Your first and second years at an international school can indeed be costly ones. You need to buy so many things (excuse me…did somebody say IKEA?) for your new home.  You also make some stupid purchases during these first few years when you don’t know the best places to go and get the best deal.  The longer you stay could equal the better savings in your bank account, especially if your international school is giving you a great salary with excellent benefits. Why leave when you’re potentially making the most money in your teaching career?!

#4 – You get to do more special projects at your school.

When you first start at an international school, you are just getting your feet on the ground. Because everything is new, you typically stick to doing what you know and that’s that. You are still doing a good job, but you find it a challenge to start any special projects.  After your third and fourth year, you have more ownership in the school. Being more familiar and comfortable with your international school allows you to be more creative and make some of your ideas come true. Once you have built a strong trust, after a couple of years with your administration and the PTA, they will then support you in these new ideas.  The key is to keep the ideas and inspiration flowing. Here is one special project idea as an example: why not get beekeeping started up at your school?

#5 – You build stronger collaborative partners at work.
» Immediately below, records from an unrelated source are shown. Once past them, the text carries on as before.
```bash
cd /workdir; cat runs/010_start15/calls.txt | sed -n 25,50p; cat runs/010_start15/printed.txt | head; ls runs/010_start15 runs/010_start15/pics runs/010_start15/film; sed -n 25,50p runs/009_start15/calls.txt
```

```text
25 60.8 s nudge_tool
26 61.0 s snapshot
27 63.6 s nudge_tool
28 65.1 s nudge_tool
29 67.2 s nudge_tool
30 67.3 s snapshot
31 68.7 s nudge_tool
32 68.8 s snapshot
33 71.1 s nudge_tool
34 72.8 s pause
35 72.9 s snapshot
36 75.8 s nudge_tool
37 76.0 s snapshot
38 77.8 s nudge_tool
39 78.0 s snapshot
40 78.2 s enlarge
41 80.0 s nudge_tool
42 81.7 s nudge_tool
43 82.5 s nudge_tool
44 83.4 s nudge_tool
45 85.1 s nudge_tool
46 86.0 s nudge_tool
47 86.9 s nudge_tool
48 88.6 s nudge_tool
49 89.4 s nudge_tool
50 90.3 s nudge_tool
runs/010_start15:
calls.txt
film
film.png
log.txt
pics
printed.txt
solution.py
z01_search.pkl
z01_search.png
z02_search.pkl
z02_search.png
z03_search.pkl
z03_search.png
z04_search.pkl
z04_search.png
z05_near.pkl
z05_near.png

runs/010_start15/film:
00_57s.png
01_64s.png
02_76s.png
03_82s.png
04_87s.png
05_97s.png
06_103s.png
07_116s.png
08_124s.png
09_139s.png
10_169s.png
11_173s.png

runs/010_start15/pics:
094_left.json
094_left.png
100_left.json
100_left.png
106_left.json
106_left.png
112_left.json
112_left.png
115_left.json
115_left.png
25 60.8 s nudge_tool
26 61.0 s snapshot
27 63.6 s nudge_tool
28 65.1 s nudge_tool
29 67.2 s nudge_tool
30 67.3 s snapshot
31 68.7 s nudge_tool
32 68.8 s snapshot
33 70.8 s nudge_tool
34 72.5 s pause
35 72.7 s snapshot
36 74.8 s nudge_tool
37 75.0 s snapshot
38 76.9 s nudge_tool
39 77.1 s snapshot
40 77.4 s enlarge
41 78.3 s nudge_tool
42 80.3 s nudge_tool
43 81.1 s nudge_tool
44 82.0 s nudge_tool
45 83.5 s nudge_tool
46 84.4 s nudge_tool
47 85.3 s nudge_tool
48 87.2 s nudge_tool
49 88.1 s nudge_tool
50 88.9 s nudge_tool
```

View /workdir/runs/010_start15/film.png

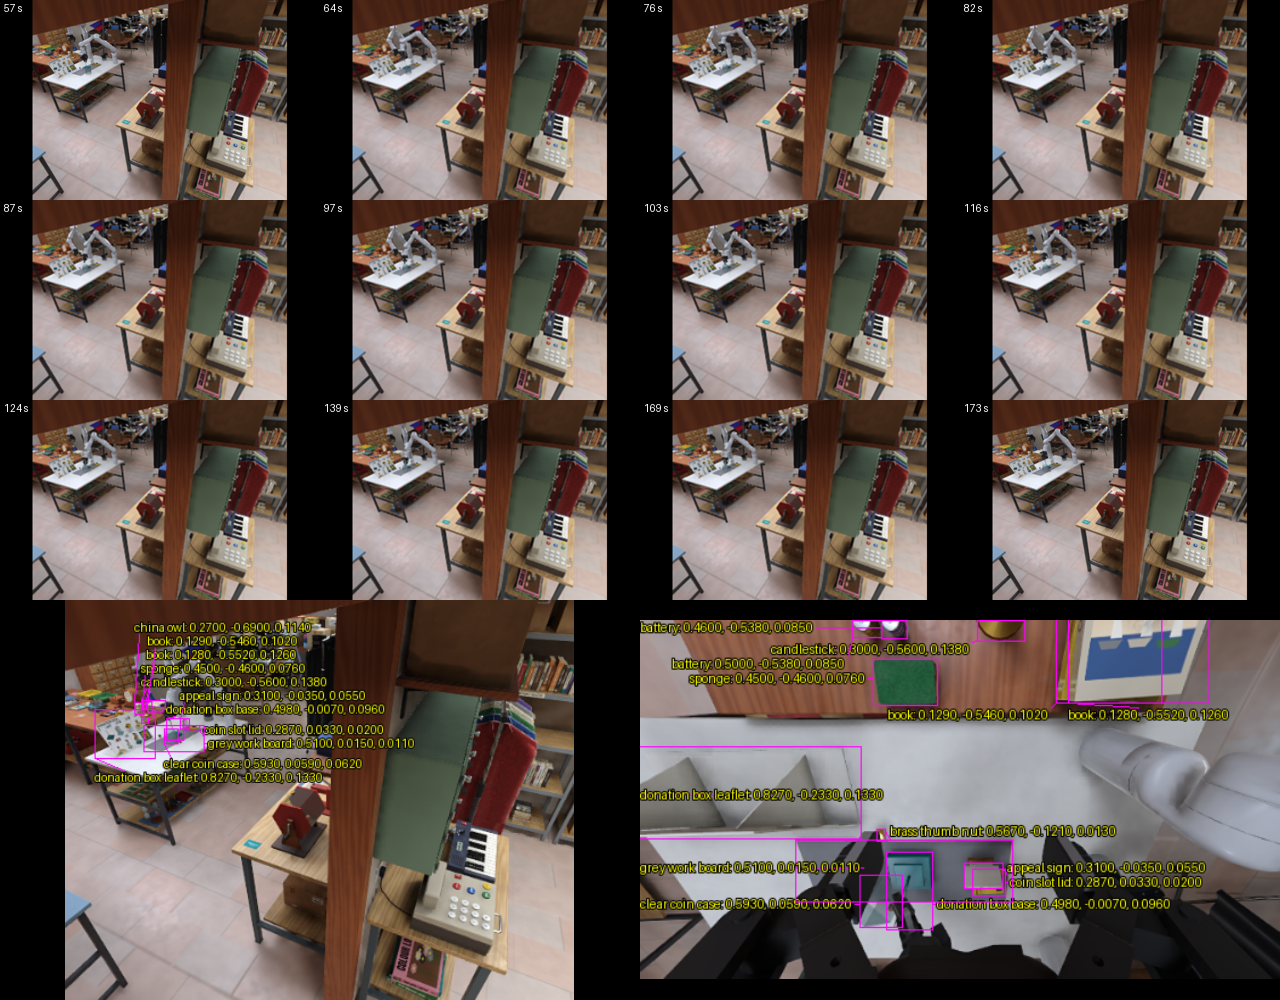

Some research related to co-teaching in schools state that it can take a good two to three years to get to a high level of collaboration.  You need time to build those collaborative relationships, and sometimes one to two years is not enough.  Also, if you stay at an international school for longer than two years, you also get to know your colleagues better, both professionally and on a personal level.  All of that teaching at a specific international school then is time well-spent, as it will only strengthen your collaborative relationships.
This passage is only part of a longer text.